Preparing food systems for a hotter, harsher world
The findings reinforce a crucial point: averting hunger is not solely about producing more calories. Climate-resilient food security depends on:
- Diversified, shock-resistant supply chains that can withstand droughts, floods and heatwaves.
- Early warning systems and social protection that reach people before crises peak.
- Investment in water management, climate-smart agriculture and locally adapted seed systems.
- Conflict prevention and peacebuilding, which are essential for stable access to land, markets and assistance.
- Inclusive participation—especially of women, smallholder farmers and Indigenous communities—in food governance and adaptation planning.
A narrowing window
Climate change is a risk multiplier. It does not act in isolation, but it can turn existing fragilities into full-blown emergencies.
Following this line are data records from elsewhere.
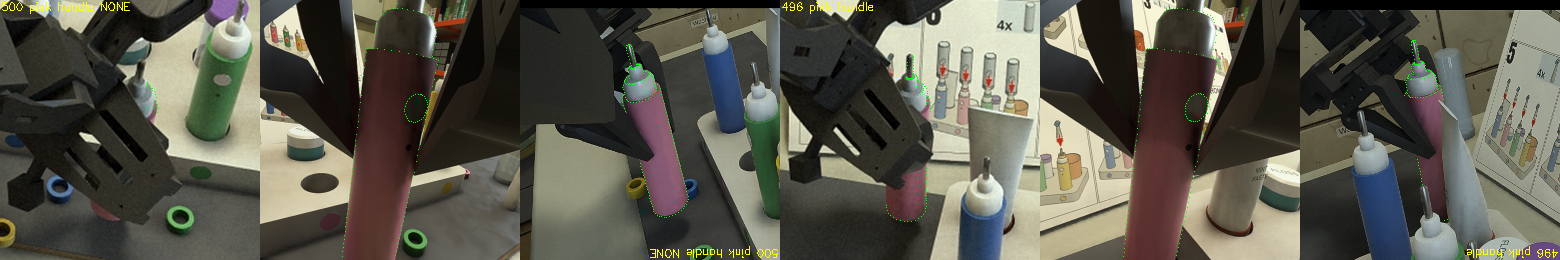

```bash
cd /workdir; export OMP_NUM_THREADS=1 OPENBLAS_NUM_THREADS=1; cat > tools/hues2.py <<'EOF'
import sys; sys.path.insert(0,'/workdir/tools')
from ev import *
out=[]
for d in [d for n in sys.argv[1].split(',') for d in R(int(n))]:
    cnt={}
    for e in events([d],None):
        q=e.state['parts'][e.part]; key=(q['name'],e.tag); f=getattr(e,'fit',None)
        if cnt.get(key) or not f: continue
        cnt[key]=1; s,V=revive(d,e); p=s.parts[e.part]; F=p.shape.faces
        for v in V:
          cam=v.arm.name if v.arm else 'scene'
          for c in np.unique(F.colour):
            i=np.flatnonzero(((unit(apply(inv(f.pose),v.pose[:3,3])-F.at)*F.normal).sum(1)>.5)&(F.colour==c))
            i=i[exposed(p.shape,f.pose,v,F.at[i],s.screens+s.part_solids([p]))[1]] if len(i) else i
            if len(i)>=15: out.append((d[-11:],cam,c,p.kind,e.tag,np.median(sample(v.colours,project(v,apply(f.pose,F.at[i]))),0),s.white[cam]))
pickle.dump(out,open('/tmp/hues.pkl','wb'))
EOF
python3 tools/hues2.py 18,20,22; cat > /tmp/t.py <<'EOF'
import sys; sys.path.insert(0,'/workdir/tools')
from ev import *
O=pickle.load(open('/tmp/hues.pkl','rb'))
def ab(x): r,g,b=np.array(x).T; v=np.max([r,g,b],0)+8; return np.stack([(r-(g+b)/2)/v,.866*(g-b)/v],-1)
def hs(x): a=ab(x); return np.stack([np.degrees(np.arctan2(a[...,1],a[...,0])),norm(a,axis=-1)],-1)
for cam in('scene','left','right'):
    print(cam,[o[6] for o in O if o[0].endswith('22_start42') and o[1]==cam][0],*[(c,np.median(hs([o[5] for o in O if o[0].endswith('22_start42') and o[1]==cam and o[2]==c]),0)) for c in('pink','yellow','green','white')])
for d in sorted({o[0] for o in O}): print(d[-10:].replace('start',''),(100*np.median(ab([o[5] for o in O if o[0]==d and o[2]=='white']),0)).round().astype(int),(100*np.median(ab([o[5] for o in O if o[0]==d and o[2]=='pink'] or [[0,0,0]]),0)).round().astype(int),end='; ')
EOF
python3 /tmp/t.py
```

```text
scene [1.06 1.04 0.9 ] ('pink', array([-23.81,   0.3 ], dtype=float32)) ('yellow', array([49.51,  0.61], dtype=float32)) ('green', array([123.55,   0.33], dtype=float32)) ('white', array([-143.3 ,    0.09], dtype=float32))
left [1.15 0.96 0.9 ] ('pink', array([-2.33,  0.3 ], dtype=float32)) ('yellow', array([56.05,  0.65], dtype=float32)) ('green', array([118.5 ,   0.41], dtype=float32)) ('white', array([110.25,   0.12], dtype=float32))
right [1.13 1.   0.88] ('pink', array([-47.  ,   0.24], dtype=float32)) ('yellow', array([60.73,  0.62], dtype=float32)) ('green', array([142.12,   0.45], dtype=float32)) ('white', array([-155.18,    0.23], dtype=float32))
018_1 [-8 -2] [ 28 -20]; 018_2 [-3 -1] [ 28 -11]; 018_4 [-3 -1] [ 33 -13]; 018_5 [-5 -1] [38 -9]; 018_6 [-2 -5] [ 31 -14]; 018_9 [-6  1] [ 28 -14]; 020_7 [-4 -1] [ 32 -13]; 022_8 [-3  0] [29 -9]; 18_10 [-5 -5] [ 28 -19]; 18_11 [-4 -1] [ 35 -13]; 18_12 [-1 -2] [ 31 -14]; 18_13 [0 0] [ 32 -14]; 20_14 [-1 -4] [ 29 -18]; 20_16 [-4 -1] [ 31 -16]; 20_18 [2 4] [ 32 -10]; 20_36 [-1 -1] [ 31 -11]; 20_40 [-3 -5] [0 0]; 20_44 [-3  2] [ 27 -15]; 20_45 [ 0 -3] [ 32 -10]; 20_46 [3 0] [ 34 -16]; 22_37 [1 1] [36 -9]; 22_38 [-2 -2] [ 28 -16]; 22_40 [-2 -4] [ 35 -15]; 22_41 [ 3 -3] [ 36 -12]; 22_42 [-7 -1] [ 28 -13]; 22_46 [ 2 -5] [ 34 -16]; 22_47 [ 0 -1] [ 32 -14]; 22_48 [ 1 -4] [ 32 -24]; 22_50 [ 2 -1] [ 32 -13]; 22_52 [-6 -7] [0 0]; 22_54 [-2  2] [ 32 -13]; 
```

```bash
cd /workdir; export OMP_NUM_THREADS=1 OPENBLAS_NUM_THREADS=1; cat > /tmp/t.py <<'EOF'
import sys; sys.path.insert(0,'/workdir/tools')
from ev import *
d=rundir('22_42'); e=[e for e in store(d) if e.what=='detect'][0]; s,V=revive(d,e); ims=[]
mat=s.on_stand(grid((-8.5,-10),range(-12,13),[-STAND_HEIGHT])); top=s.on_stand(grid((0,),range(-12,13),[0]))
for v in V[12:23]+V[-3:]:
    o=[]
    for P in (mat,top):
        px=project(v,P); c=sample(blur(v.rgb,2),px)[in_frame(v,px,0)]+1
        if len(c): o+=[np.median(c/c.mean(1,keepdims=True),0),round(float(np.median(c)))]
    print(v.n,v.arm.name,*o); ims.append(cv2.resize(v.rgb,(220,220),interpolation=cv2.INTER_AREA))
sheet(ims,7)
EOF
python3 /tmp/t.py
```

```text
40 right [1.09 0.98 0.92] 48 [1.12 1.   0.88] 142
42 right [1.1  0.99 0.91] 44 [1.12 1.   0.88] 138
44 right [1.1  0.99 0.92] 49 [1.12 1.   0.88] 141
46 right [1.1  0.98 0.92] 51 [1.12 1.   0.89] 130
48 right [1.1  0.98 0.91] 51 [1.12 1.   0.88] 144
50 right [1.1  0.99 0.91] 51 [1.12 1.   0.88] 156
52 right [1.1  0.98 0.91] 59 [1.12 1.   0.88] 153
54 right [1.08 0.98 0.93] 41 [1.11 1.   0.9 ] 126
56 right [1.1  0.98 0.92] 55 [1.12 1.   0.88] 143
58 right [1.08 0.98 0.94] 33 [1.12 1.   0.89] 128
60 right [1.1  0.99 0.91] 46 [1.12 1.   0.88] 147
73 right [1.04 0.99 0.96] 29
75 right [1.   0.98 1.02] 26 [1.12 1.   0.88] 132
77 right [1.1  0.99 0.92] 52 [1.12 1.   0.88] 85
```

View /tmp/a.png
The modelling makes clear that today’s policy choices will determine whether hundreds of millions face severe hunger—or whether that future is decisively averted.
Rapid emissions cuts, coupled with equitable development and conflict reduction, could spare up to 780 million people from severe food crises by the end of the century. The alternative—inaction or half measures—would lock in avoidable suffering on a staggering scale.
Time is short, but the path is clear: decarbonise quickly, build resilient and fair food systems, and invest in peace and adaptation. Doing so can help ensure that tomorrow’s children inherit a world where food security is not a privilege, but a right.